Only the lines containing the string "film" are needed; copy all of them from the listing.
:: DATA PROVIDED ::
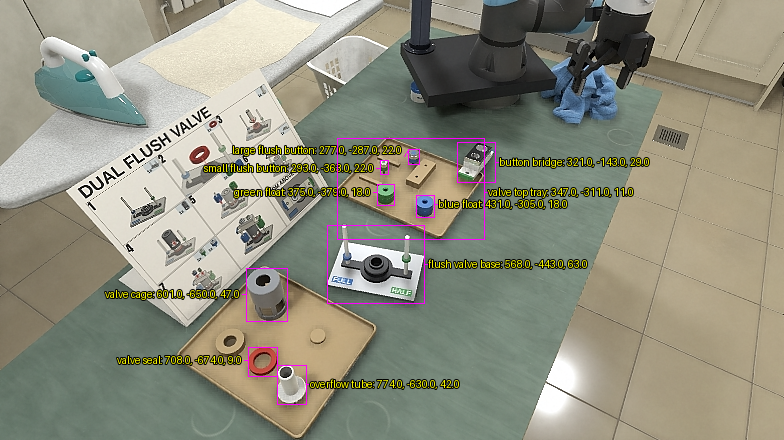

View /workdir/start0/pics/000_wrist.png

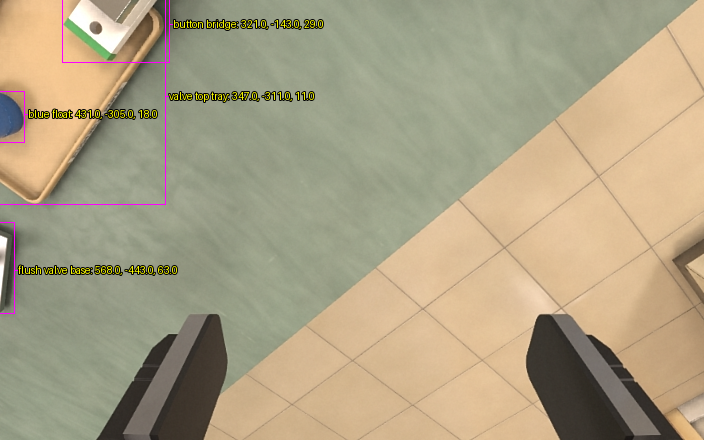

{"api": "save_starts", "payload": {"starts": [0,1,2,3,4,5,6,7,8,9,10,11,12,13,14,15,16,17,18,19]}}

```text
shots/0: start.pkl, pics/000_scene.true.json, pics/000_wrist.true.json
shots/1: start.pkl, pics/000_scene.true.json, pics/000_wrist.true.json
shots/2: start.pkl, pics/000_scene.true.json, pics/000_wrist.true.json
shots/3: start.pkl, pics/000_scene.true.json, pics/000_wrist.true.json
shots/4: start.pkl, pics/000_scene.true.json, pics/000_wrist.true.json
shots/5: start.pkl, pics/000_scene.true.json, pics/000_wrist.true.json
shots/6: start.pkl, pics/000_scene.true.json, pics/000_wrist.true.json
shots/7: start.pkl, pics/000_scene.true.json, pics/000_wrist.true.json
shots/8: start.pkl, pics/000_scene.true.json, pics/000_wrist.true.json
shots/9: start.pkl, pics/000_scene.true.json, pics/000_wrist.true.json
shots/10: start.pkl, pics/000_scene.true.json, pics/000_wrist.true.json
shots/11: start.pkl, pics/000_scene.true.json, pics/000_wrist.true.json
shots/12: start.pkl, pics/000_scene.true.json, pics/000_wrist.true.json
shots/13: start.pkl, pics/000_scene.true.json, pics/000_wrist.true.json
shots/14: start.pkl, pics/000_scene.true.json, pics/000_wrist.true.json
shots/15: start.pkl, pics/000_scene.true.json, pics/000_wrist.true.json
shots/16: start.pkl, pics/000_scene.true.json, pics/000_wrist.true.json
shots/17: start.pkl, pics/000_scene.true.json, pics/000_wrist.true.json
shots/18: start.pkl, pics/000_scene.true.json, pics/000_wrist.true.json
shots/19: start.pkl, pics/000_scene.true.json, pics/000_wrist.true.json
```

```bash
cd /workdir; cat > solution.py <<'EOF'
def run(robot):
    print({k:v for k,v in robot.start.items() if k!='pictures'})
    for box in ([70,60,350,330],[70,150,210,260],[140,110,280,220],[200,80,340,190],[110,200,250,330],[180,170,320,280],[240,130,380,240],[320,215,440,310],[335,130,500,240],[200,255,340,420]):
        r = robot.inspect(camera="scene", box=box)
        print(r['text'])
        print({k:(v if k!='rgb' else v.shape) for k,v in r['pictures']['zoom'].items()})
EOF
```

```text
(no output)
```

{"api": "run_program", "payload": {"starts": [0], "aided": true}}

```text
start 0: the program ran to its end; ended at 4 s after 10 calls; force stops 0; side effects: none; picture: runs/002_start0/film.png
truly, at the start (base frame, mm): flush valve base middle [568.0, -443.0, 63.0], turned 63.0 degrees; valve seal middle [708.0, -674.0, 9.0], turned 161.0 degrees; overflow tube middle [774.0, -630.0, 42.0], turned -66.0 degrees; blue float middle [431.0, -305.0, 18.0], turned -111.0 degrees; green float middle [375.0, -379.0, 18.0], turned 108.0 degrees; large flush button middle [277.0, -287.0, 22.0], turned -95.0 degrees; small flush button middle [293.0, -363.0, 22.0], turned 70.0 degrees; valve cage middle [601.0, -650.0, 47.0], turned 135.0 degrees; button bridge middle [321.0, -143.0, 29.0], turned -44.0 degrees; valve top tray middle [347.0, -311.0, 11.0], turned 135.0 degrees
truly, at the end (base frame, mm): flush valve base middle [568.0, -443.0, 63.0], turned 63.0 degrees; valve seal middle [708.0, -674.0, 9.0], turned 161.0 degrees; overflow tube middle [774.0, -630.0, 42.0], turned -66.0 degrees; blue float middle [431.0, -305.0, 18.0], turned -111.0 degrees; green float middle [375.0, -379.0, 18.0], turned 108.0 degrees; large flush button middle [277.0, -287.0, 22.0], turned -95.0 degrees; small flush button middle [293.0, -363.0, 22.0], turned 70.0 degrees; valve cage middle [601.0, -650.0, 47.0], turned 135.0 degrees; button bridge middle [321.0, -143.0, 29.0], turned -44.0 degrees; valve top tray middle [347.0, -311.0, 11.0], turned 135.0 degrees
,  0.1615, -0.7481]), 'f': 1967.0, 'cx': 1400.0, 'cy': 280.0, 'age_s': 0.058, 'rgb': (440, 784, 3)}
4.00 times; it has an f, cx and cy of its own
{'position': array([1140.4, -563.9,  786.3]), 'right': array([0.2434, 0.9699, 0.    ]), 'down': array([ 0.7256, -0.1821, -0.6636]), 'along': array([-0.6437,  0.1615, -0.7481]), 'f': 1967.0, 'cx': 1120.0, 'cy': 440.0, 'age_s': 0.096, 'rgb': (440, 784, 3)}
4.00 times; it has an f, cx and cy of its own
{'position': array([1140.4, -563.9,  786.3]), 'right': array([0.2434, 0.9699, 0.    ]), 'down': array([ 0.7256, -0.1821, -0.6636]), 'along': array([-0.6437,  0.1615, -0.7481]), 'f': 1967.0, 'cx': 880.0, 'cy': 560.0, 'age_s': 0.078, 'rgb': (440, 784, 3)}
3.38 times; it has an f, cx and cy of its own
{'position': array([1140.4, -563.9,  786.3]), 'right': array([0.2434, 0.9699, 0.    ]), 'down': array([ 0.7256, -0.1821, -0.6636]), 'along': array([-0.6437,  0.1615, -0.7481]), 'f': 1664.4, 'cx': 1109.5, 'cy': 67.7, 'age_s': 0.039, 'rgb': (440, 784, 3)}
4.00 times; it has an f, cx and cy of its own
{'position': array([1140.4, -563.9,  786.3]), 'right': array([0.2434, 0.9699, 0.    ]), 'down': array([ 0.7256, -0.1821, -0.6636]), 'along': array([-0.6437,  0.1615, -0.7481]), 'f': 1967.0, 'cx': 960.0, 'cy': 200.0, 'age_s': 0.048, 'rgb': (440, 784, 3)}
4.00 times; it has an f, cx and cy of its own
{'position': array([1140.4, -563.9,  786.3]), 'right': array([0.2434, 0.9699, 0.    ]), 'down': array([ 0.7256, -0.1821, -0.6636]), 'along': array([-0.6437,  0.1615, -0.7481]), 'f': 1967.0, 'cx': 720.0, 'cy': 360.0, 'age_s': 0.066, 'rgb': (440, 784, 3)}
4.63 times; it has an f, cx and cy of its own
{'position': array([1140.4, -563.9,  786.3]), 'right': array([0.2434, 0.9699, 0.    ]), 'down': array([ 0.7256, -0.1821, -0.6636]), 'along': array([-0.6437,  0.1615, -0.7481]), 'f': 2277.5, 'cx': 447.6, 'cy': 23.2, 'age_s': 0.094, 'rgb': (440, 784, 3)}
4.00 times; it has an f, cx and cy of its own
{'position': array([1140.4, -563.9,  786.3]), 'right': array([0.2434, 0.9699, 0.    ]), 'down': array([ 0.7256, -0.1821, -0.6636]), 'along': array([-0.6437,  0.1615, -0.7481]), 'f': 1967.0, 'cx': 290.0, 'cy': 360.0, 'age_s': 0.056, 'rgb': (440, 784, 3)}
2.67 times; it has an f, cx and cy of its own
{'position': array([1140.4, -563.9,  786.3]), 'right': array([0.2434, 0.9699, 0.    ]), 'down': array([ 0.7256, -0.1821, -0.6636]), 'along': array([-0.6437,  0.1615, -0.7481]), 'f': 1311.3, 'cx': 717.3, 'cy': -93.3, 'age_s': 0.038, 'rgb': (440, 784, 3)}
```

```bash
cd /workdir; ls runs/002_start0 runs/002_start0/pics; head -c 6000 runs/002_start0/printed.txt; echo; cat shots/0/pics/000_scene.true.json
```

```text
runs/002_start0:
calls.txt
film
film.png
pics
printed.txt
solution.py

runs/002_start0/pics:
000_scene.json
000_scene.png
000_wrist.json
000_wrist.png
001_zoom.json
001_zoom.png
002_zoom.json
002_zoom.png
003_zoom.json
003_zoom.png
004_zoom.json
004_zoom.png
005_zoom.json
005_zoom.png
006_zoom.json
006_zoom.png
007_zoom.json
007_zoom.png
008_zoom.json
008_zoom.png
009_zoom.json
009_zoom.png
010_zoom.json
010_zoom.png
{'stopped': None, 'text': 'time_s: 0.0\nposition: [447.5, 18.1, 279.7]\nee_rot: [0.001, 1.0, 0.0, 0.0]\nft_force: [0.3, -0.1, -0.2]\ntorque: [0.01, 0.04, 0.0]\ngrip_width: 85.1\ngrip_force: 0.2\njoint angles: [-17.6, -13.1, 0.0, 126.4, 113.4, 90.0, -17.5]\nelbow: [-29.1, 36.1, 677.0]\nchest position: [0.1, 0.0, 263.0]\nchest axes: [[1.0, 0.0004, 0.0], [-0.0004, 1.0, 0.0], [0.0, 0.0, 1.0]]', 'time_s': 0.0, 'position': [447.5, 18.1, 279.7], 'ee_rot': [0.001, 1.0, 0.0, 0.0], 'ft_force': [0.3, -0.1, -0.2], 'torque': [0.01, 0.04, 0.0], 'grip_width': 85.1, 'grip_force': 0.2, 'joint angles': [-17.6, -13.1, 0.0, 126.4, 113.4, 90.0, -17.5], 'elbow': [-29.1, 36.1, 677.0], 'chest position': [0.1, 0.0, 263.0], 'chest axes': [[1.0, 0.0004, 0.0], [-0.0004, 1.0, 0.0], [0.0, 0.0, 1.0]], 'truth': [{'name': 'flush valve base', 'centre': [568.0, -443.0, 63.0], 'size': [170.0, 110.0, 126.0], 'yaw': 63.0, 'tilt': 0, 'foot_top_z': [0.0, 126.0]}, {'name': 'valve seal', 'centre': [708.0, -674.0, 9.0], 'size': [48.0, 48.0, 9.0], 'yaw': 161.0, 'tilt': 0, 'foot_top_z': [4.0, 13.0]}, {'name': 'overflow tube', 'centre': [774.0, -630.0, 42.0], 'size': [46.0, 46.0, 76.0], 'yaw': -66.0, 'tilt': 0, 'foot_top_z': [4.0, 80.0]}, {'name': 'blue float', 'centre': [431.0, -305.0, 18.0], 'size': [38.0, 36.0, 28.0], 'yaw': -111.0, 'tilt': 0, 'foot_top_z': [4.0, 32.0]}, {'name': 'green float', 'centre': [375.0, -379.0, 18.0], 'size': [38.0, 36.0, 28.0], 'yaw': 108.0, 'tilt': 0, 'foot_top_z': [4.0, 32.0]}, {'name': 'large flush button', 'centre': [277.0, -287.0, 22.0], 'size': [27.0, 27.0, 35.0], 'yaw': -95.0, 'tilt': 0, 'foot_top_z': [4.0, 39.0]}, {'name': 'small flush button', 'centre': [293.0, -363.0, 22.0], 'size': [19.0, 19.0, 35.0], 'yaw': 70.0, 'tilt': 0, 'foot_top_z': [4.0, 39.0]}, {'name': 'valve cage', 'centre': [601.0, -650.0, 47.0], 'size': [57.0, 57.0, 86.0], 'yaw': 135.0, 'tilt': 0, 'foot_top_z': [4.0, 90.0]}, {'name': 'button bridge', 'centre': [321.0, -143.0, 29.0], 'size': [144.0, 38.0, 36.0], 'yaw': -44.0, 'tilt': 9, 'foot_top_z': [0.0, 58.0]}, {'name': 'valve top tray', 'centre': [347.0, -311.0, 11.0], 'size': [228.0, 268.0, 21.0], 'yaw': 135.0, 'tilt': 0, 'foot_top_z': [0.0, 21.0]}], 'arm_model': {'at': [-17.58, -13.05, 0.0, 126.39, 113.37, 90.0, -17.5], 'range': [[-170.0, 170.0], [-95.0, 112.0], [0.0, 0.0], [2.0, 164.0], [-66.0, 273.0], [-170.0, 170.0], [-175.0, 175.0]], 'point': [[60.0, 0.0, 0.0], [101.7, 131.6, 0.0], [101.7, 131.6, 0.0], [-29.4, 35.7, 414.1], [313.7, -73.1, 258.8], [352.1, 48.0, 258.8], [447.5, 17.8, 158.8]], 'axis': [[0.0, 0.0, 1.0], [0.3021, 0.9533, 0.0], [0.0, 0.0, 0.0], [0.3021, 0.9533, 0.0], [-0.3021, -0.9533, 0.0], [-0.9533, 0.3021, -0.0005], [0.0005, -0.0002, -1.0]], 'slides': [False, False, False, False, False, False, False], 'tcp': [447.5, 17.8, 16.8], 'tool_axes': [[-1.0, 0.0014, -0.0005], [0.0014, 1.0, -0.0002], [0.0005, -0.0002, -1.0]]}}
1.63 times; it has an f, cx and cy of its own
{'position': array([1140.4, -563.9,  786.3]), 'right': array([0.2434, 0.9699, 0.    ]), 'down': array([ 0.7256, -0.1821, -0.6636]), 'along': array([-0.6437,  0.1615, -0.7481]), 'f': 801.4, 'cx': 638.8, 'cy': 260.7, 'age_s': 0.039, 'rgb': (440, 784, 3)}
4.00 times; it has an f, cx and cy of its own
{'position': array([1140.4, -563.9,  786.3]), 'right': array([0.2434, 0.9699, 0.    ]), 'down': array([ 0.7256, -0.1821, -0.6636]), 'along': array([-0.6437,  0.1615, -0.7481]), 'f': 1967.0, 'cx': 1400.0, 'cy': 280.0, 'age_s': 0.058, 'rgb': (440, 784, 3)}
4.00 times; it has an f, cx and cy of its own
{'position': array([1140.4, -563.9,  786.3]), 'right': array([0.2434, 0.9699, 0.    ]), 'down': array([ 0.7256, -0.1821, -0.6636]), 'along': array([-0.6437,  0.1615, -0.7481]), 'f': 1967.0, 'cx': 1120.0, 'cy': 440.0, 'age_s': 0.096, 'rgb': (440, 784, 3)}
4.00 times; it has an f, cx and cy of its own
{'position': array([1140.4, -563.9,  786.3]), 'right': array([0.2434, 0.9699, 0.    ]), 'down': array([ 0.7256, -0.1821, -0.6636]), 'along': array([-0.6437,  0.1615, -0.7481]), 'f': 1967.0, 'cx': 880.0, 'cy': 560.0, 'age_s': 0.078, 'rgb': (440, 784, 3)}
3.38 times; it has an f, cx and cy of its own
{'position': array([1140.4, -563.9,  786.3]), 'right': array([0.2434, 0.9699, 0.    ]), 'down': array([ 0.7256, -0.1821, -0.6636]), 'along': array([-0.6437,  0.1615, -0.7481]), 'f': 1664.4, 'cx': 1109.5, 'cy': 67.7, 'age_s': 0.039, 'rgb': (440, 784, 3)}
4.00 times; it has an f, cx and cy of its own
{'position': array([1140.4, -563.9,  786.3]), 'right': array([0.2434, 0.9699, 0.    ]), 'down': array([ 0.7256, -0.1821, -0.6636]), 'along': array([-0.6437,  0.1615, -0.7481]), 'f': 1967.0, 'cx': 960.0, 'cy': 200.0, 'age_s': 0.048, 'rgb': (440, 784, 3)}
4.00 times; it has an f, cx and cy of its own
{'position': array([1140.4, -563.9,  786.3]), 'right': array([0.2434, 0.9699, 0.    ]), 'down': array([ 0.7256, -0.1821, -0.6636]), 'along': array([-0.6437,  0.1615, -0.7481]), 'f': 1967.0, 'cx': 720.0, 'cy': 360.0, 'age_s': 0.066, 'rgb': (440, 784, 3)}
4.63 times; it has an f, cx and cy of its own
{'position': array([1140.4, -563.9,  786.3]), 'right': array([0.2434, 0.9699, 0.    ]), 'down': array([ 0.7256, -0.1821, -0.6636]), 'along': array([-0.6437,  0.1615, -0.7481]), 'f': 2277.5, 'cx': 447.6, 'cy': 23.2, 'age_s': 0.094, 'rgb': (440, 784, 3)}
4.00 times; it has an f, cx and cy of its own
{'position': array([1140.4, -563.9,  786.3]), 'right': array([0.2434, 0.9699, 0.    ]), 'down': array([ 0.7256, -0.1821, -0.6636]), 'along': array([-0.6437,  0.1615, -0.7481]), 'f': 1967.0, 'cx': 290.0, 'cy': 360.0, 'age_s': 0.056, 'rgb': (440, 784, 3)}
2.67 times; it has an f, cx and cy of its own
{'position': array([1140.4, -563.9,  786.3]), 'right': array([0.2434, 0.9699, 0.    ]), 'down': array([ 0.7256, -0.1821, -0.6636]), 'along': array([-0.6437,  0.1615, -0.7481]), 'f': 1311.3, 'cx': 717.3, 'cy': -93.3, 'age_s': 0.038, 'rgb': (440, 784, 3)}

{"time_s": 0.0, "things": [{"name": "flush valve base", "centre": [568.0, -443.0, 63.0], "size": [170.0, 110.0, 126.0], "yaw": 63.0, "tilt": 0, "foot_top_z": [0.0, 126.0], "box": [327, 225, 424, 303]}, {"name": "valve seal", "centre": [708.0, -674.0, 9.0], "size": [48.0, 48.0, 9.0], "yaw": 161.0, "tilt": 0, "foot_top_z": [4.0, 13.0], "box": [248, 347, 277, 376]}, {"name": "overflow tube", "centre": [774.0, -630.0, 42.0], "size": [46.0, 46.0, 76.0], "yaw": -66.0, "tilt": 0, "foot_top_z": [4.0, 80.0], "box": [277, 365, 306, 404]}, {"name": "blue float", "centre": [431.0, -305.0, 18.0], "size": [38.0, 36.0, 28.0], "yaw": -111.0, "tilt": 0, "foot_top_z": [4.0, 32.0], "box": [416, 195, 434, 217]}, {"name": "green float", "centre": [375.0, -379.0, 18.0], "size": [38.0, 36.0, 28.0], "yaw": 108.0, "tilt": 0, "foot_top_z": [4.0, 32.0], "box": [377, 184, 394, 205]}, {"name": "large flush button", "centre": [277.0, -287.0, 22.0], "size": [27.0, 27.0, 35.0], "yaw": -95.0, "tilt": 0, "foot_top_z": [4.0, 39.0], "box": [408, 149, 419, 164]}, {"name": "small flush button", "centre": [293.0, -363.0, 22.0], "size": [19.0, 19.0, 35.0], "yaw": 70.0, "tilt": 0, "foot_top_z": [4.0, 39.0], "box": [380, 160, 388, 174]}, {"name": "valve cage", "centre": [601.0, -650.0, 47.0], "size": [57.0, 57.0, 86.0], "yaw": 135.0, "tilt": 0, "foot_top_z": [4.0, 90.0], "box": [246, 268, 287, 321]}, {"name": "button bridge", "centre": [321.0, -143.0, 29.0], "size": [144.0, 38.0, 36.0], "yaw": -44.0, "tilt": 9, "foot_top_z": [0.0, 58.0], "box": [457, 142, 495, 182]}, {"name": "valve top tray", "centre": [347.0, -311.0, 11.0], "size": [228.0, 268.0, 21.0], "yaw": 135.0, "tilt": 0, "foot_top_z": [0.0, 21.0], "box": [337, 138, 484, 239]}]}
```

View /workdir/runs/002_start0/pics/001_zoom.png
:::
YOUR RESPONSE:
start 0: the program ran to its end; ended at 4 s after 10 calls; force stops 0; side effects: none; picture: runs/002_start0/film.png
film
film.png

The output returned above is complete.